You’re a cancer survivor until you’re not.
Once you’re declared to be in remission, or the scans show you’re cancer free, you’re known as a cancer survivor. I’ve been a cancer survivor since last year, showing no signs of the disease anywhere in my body. But it doesn’t mean that I don’t think about it.
In fact, just about every time I have some little ache or pain that is unfamiliar, or doesn’t go away for awhile, I instantly think, hmmm, wonder if that could be… Honestly I had to tell myself a long time ago that I’m not going to live in a state of fear that the cancer is going to come back. I trust the team of doctors who cared for me and they told me there’s only a very small chance of my particular type of cancer returning. They could be wrong, but I choose to trust their experience and expertise.
And then another friend dies this week, after her cancer came back.
This is the third friend in the last five years.
First there was my friend and mentor – my teacher and the principal who nurtured and supported me as a teacher like no one else – Jeri Pfeifer. I remember the day I met Jeri, on the steps of the campus center at Abilene Christian University and introduced myself as a senior who would be one of her student teachers to supervise in the spring. Jeri saw abilities in me I didn’t yet know I possessed and she affirmed those, helping me grow confident in my role as a classroom teacher and speech coach. She challenged me and called me into her office when I needed to calm down, always asking through those steely blue eyes, “what else is going on?” She listened to me and defended me and not a day goes by that I don’t think of her, wishing I could pick up the phone or get in the car and drive to Abilene to talk to her.
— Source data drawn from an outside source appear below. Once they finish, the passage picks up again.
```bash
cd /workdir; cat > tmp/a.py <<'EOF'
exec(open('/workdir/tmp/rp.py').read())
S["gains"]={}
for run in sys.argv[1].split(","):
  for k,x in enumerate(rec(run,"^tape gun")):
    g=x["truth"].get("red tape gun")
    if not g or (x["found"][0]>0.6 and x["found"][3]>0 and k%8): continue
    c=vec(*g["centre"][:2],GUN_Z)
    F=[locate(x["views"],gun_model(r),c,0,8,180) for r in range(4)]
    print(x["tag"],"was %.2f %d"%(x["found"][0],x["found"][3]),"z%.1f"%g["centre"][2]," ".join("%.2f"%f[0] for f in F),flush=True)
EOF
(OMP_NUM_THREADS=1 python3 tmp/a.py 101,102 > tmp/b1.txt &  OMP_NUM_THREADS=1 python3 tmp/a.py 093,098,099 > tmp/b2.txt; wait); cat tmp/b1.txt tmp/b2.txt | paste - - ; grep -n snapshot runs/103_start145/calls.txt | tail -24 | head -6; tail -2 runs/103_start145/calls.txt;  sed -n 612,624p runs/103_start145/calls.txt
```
Then there was my friend, Carolyn, from high school. The funniest, most talented girl I knew as a teenager. Carolyn was wonderful on stage and could make me laugh like no other. We laughed mostly at ourselves, along with Carolyn’s best friend, Christi, who remains dear to me, too. The three of us could entertain ourselves for hours, making up skits for pep rallies and announcements and the senior banquet. I’m sure no one ever thought we were as funny as we did, but we surely enjoyed each other’s company. The last class reunion we had, we reconnected instantly, picking up right where we left off. I don’t want to imagine what the reunion next month will be like without her.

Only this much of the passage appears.